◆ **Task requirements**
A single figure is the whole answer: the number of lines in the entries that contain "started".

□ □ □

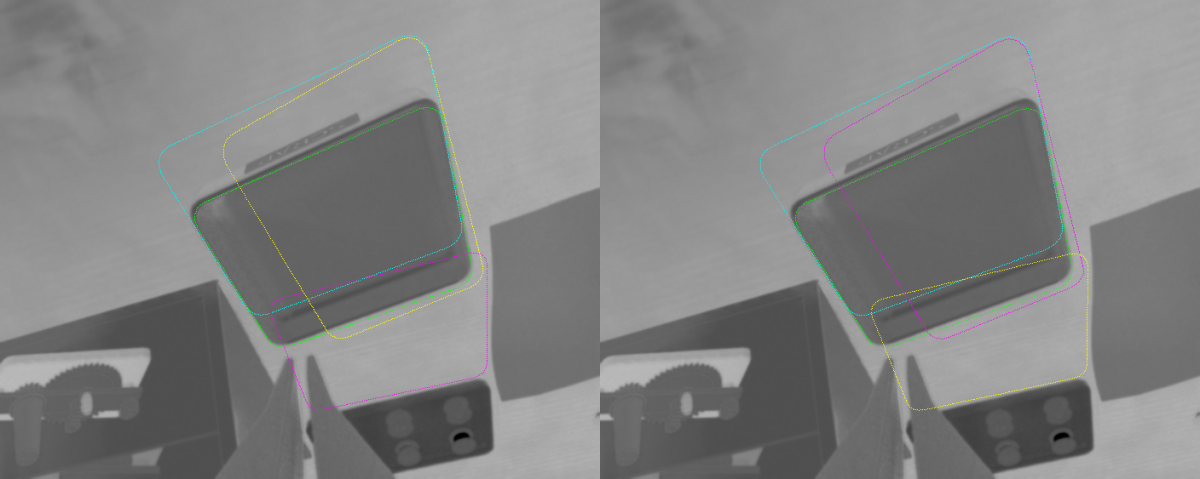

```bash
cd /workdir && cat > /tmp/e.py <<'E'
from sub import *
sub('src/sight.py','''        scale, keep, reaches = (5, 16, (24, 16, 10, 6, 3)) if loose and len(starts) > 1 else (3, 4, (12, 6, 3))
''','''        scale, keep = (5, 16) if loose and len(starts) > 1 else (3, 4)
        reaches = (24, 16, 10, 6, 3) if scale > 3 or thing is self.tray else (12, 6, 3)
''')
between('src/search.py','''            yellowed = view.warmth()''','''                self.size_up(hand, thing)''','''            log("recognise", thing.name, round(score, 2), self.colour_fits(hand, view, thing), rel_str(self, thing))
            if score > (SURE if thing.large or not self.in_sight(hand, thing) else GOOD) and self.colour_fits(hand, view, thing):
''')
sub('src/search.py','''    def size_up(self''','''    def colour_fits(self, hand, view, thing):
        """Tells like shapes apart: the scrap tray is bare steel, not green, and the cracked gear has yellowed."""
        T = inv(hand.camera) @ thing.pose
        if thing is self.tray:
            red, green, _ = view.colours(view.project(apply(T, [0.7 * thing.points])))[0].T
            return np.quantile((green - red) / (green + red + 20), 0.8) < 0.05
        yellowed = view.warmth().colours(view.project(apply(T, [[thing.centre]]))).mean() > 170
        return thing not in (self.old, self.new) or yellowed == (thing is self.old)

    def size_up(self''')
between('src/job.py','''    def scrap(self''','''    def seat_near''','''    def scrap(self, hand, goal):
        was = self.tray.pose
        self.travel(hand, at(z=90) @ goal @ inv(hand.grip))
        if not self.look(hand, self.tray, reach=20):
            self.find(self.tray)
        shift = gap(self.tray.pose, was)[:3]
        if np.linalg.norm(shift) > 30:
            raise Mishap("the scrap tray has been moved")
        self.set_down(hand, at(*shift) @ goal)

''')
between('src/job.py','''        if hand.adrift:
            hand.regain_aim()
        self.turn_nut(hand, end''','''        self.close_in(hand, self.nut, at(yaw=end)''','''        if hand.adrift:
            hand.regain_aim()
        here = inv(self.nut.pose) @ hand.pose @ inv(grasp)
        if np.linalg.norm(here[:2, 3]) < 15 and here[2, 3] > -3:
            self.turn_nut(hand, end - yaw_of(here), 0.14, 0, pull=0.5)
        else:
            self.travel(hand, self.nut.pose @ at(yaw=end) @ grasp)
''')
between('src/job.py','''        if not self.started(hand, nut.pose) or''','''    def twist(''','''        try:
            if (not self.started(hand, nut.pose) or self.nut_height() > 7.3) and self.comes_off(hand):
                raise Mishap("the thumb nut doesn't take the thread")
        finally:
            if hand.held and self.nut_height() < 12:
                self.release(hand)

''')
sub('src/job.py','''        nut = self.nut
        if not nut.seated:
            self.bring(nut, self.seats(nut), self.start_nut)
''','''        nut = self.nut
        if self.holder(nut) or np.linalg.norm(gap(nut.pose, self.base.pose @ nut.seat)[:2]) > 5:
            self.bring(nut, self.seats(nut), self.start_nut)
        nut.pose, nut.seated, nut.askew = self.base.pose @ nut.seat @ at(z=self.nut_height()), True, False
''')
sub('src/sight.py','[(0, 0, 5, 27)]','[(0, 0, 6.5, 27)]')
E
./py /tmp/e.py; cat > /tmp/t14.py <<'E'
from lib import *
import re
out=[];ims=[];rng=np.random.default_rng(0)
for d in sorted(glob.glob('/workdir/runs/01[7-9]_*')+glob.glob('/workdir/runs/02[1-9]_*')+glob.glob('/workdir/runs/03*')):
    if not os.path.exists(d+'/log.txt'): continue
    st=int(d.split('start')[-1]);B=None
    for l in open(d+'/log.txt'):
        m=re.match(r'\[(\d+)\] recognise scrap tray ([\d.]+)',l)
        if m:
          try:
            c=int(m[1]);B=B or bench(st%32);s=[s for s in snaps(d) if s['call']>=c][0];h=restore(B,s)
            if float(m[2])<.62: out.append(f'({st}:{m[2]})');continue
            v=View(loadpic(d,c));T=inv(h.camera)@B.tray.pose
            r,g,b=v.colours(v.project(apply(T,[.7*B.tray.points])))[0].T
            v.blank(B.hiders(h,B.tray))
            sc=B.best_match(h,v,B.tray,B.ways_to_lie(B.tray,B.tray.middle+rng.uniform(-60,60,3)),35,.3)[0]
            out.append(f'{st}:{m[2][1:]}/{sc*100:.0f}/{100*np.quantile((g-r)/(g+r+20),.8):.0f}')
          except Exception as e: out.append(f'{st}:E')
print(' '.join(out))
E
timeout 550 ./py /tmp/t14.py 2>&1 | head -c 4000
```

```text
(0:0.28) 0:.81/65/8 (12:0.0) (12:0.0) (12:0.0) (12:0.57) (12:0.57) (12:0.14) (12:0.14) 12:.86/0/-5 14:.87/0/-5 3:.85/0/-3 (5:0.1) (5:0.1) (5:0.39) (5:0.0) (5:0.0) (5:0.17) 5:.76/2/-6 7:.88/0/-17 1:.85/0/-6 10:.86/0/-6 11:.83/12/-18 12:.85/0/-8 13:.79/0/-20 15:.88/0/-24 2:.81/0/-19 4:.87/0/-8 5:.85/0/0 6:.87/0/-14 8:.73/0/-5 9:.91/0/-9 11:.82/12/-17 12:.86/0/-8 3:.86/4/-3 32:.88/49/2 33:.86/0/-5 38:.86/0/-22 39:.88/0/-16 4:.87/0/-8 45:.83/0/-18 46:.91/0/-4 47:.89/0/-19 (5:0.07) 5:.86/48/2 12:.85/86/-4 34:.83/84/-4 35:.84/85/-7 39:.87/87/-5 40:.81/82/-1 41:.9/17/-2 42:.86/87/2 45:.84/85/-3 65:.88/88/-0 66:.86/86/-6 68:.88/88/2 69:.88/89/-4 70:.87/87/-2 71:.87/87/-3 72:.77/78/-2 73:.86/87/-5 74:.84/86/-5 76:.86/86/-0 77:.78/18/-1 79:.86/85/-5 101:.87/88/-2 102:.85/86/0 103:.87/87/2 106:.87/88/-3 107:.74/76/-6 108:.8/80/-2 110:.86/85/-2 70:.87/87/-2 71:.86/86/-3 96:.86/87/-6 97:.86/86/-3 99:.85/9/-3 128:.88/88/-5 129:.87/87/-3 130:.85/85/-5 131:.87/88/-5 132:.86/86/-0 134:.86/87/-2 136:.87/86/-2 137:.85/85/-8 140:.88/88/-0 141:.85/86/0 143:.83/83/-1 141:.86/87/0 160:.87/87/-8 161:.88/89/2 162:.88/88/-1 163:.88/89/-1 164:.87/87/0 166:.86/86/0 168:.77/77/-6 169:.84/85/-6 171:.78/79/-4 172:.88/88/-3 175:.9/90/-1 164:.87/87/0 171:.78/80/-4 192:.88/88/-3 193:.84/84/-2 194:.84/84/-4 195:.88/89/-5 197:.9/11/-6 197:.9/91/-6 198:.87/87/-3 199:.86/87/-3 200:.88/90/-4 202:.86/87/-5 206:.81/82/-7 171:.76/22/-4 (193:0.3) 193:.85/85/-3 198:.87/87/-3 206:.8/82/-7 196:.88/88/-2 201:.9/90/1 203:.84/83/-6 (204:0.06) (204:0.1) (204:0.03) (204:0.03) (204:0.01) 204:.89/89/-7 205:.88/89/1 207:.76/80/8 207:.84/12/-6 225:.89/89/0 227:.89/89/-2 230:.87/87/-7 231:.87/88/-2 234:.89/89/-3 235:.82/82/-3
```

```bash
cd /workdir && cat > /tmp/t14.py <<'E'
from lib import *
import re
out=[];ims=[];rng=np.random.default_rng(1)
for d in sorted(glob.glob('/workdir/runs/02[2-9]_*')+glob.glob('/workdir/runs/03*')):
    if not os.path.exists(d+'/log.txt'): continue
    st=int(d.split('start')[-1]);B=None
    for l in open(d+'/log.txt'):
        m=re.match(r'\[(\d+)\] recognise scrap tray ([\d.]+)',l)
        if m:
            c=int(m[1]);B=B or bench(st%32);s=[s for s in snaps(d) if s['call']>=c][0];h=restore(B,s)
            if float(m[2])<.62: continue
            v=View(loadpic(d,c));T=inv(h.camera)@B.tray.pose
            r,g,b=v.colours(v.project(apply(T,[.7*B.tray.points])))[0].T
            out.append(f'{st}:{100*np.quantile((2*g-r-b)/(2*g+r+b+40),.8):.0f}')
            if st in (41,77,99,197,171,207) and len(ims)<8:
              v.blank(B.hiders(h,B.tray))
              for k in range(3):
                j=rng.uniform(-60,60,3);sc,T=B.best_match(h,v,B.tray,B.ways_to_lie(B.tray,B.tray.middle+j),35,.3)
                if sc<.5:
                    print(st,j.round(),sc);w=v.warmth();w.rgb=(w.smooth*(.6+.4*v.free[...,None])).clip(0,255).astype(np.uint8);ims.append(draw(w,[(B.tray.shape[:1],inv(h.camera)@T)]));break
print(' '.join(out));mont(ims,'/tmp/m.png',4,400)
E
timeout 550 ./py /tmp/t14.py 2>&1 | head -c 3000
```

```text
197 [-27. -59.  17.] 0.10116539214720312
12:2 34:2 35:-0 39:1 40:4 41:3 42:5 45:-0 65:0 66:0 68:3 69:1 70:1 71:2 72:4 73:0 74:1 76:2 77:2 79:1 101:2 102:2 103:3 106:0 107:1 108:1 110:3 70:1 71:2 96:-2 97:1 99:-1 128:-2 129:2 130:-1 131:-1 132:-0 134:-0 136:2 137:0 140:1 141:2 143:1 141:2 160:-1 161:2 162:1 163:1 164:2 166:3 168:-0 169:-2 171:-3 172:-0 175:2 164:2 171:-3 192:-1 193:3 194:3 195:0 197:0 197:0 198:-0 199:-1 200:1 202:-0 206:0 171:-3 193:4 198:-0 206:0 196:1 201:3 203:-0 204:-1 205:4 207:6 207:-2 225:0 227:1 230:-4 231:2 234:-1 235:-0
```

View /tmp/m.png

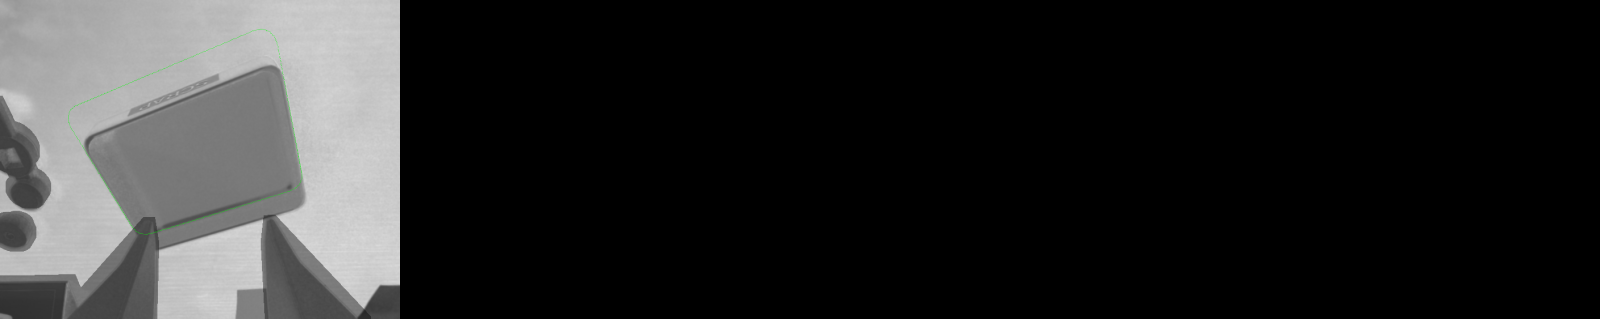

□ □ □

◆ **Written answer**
2